Ms Stevens said: “It was amazing growing up in such beautiful surroundings. I was surrounded by all these amazing people doing amazing things and I think that’s partly why I was interested in becoming a writer, because there was so much culture.”

She said: “I was always writing and I wrote the first draft of my first book just after I left university and was back living with my parents in Oxford, working out what to do next.”

Murder Most Unladylike, released in June last year, is about schoolgirls Daisy Wells and Hazel Wong, who set up their own detective agency and investigate the death of a science mistress whose body they discover in the school gym.
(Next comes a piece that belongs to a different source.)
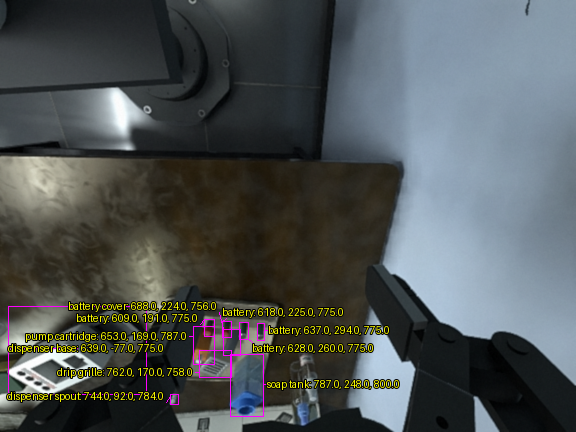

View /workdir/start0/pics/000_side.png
A sequel called Arsenic for Tea followed in January and a third novel featuring the intrepid duo, First Class Murder, is due for release in July.

Ms Stevens’s novels coincide appears to be in line with a return to popularity of murder-mystery novels for children.

She said: “I loved detective novels when I was young and children still love crime fiction.

“I keep going to schools and they are reading Sherlock Holmes and watching Death in Paradise.”

Fellow Oxford writer and illustrator Suzanne Barton has been shortlisted in the Best Illustrated Book category with her novel The Dawn Chorus, which follows the adventures of a small bird called Peep.

It is her the author’s first book, published after she finished an MA in Children’s Book Illustration at the Cambridge School of Art.

The winners of the three categories, whichalso includes Best Book for Teens, will be revealed at an evening reception at Waterstones Piccadilly, in London, on Thursday, March 26.